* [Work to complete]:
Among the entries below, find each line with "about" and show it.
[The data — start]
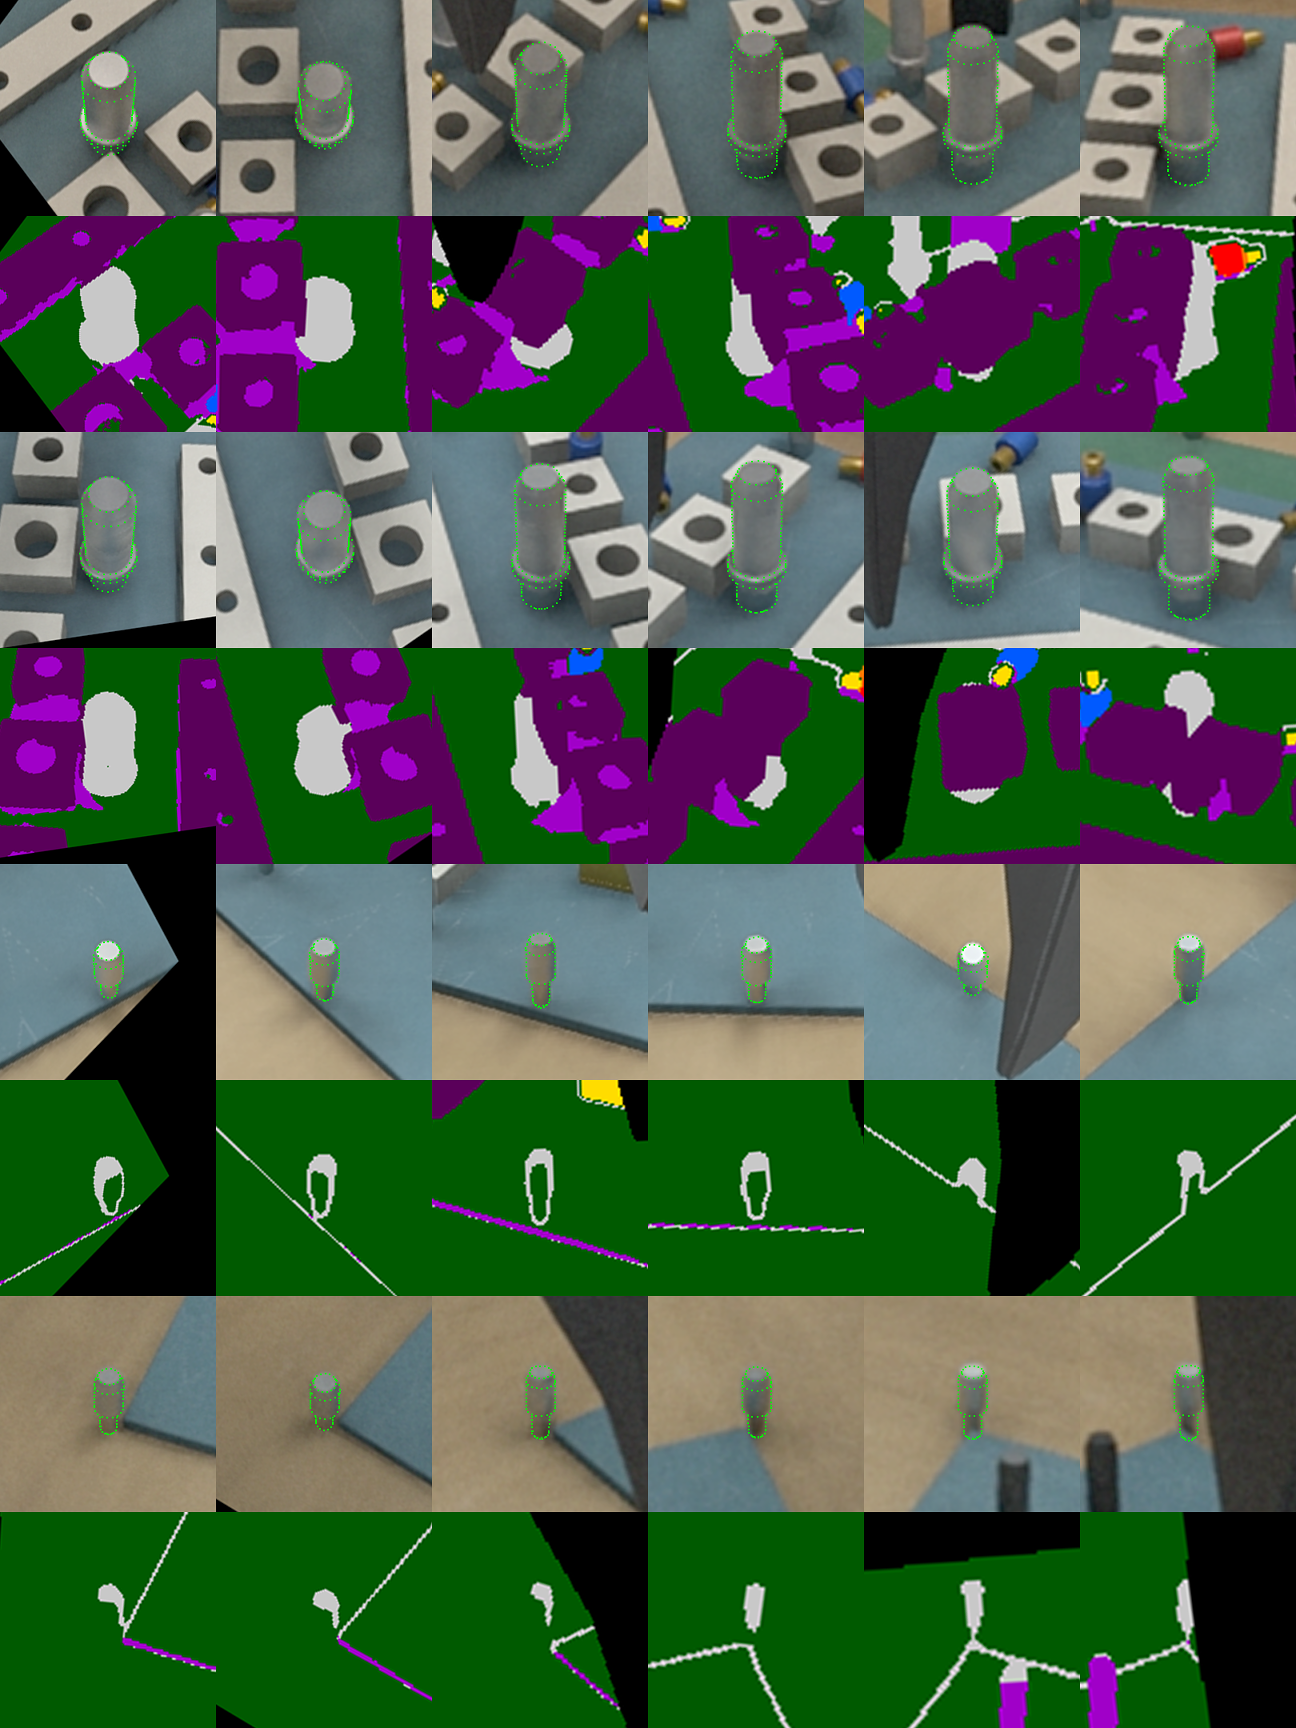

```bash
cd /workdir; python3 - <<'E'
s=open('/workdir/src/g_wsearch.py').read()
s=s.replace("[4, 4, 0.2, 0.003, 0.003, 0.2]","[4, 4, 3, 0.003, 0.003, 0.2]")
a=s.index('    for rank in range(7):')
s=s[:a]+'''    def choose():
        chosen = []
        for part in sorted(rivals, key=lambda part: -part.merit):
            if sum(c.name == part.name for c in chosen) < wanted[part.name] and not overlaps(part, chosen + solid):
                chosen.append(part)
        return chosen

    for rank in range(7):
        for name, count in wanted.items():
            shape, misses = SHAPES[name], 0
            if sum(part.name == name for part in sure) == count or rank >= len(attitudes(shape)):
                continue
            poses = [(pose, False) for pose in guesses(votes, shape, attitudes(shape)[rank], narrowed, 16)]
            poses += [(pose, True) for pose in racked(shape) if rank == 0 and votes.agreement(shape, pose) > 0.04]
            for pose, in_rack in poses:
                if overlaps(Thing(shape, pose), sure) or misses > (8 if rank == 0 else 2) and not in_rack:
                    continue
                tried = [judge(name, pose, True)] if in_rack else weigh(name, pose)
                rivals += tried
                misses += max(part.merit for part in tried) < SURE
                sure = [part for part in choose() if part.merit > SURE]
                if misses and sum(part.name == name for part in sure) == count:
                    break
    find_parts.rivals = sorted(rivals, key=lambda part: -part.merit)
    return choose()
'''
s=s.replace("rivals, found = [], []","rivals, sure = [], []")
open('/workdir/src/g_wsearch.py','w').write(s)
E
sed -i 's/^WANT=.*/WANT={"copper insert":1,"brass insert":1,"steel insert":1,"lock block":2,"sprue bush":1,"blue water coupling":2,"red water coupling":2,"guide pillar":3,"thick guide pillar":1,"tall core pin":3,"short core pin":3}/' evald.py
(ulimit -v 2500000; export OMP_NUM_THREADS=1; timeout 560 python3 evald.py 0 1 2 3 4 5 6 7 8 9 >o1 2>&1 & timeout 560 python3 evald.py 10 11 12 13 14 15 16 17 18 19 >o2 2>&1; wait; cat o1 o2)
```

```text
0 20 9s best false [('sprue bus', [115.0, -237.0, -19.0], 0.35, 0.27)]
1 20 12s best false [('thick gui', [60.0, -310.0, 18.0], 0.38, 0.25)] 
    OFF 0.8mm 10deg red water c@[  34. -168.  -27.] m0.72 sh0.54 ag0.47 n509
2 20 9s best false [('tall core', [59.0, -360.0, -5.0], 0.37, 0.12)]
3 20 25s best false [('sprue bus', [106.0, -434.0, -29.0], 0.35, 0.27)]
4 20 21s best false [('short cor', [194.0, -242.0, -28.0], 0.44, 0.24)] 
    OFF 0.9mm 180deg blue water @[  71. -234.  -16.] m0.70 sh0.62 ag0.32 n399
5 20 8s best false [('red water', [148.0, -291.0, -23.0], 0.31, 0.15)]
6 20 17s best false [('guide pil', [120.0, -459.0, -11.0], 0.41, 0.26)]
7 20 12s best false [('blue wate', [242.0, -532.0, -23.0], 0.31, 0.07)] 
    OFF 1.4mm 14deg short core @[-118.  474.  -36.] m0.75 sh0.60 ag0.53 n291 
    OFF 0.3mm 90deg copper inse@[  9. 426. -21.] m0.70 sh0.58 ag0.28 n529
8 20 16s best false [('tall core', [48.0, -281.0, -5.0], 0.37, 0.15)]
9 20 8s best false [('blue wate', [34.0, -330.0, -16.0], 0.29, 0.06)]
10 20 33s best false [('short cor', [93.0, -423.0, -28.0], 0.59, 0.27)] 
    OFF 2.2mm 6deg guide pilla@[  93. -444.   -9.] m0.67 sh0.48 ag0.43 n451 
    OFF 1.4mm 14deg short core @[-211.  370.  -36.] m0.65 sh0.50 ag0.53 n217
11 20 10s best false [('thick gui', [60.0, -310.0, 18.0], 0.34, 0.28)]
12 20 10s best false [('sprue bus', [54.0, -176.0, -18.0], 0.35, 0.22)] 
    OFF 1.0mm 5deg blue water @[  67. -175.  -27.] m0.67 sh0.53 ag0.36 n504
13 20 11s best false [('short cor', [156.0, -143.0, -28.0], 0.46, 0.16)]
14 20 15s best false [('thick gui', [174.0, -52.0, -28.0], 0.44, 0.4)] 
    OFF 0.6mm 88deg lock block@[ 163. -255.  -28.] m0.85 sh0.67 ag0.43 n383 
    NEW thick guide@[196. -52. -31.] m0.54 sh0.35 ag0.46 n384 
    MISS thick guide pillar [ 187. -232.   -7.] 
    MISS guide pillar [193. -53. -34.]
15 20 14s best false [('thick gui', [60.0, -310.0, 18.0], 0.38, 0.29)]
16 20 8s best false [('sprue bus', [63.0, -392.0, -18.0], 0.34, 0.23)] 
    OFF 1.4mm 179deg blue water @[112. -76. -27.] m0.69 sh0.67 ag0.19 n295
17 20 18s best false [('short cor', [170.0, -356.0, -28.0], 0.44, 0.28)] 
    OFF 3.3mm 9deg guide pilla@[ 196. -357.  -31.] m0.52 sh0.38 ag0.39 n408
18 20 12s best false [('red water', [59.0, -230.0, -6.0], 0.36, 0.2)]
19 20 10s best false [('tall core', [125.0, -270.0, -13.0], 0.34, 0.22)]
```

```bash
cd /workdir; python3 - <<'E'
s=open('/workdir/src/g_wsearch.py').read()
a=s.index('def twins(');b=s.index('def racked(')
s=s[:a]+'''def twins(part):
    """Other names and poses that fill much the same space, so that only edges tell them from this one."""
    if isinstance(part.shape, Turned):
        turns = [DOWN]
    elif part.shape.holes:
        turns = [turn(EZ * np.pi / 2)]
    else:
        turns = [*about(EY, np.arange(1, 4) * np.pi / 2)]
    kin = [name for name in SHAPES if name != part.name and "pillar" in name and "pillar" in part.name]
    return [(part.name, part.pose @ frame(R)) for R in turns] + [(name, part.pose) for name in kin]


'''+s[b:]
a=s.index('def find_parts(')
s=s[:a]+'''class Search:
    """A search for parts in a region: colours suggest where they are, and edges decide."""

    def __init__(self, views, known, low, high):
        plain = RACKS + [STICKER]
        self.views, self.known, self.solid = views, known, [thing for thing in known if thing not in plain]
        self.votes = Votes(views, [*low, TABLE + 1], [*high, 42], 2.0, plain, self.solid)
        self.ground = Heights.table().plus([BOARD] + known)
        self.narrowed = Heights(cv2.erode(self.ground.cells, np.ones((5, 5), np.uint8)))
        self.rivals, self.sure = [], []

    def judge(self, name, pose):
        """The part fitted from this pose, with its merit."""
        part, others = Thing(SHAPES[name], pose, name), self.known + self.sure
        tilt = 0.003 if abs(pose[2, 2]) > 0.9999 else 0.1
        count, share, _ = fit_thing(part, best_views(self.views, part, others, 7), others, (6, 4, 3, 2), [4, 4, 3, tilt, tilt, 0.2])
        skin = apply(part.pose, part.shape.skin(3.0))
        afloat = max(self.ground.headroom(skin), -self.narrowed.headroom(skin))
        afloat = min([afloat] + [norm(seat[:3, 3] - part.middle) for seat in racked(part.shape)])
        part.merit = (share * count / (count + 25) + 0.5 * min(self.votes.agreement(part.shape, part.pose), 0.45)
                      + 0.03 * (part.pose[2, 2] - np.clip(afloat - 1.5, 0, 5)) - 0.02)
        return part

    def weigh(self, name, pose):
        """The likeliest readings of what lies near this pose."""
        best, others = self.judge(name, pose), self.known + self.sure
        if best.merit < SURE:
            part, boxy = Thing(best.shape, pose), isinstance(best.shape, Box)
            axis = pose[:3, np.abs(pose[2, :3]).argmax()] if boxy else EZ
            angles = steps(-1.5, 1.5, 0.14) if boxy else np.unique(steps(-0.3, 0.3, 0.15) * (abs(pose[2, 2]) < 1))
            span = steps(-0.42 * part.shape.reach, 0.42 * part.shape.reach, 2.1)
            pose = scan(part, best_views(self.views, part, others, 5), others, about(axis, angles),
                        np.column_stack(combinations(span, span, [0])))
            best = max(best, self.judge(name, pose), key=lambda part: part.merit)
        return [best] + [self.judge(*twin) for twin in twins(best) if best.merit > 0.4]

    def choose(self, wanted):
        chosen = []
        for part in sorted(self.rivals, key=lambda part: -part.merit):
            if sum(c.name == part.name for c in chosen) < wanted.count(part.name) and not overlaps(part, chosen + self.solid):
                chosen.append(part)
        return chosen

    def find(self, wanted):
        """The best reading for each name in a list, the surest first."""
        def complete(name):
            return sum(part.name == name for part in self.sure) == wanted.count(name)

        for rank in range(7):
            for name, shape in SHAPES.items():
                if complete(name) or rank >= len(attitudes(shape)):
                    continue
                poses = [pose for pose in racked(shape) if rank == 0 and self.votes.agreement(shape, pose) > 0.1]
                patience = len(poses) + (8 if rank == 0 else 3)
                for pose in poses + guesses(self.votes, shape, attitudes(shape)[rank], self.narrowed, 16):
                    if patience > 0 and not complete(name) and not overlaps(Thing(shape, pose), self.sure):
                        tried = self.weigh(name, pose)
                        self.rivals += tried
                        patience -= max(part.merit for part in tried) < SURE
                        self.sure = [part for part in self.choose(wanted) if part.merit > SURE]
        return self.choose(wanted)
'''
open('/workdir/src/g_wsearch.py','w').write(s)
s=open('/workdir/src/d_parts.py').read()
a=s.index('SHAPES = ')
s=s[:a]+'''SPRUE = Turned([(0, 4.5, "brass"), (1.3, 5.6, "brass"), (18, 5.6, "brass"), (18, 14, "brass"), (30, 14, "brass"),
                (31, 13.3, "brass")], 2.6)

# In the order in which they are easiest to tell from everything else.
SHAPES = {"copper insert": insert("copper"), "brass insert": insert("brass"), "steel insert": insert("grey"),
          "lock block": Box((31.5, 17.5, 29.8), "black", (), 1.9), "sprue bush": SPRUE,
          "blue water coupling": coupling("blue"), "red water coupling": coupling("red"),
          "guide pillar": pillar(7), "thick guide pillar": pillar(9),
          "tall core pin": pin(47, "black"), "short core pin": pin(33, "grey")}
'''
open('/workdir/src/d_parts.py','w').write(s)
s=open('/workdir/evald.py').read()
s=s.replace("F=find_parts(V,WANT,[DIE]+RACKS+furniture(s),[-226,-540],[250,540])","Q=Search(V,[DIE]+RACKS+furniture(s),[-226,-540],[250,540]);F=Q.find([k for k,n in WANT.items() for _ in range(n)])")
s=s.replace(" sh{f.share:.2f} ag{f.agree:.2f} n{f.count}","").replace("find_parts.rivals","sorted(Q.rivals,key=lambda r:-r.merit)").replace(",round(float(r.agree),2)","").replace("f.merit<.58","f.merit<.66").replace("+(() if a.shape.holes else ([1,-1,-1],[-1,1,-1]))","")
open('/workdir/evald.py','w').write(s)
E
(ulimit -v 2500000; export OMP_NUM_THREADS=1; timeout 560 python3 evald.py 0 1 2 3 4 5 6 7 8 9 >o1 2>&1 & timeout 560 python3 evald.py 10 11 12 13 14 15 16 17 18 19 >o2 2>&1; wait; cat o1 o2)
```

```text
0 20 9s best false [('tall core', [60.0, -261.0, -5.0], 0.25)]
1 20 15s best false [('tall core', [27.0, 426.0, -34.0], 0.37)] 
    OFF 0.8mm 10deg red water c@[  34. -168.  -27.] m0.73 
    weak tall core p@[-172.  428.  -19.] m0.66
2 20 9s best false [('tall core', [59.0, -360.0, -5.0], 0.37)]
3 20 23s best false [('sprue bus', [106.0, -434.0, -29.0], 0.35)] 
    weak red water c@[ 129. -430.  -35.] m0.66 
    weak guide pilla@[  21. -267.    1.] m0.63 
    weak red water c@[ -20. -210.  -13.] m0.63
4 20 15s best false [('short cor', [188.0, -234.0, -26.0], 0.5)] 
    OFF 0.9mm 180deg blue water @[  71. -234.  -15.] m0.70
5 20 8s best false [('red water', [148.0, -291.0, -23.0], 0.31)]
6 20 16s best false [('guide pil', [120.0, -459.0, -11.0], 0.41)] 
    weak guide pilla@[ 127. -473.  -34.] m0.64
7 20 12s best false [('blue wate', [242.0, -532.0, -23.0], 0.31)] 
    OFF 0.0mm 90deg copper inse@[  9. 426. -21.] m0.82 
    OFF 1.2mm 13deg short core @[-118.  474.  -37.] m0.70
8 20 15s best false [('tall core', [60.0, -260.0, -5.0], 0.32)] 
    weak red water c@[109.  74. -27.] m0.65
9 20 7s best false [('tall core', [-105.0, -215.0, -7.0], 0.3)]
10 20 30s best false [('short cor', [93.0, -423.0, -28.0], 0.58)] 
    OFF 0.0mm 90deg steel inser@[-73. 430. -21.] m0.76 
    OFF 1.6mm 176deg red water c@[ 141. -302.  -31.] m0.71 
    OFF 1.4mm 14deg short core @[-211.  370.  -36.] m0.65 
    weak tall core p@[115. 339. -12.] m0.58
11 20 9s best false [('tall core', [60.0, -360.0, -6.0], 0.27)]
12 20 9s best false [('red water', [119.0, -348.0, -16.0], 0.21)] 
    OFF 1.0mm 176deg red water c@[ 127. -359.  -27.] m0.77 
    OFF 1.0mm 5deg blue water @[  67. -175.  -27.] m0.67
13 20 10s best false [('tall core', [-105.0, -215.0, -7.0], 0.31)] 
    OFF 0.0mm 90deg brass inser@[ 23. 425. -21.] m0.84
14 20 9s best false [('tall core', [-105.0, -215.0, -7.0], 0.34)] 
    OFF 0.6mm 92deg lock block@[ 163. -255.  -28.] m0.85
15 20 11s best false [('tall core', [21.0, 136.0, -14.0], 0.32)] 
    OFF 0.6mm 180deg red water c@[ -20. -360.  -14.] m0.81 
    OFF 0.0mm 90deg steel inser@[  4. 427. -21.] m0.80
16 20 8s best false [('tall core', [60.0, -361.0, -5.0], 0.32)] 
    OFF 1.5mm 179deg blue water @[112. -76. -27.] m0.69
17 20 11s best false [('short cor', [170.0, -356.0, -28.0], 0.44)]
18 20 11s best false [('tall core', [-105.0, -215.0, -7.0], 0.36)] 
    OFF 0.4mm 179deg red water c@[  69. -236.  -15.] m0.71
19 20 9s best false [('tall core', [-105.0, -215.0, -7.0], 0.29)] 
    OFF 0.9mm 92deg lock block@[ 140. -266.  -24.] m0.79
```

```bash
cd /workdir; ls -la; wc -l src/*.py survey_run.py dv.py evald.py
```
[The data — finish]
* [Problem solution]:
        turns = [*about(EY, np.arange(1, 4) * np.pi / 2)]
            pose = scan(part, best_views(self.views, part, others, 5), others, about(axis, angles),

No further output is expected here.